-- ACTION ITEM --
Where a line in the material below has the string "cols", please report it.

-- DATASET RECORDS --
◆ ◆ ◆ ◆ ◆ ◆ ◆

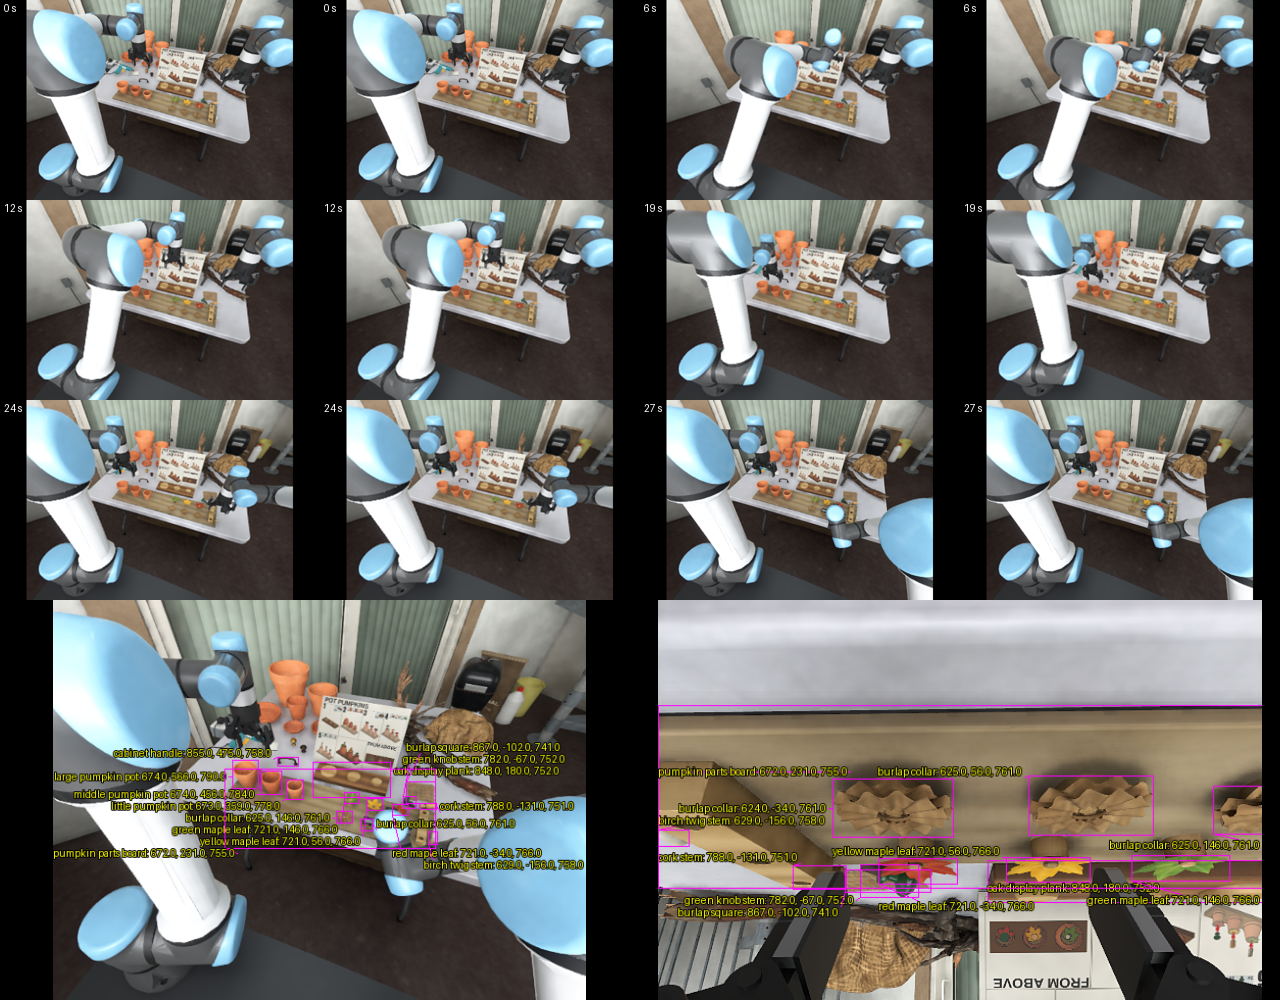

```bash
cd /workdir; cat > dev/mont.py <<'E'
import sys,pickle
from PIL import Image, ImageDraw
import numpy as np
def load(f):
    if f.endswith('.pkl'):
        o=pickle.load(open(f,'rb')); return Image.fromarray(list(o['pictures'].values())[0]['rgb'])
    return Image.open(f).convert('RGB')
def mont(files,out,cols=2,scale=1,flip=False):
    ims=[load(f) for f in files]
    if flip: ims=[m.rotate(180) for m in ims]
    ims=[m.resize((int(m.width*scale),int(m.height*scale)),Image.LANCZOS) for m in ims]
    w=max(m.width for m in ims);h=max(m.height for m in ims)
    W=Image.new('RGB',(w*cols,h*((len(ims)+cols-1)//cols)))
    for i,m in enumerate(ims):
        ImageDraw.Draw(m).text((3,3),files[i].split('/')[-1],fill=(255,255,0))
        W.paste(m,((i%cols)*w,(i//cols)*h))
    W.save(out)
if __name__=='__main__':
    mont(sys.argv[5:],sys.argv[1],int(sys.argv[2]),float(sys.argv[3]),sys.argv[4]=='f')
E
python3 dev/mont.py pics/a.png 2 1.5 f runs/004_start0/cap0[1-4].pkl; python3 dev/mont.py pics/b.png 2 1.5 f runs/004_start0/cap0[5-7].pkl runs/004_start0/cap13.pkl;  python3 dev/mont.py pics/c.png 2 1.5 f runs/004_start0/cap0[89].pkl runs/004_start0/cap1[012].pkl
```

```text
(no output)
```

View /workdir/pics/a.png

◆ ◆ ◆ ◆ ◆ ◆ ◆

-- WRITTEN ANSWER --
def mont(files,out,cols=2,scale=1,flip=False):
    W=Image.new('RGB',(w*cols,h*((len(ims)+cols-1)//cols)))
        W.paste(m,((i%cols)*w,(i//cols)*h))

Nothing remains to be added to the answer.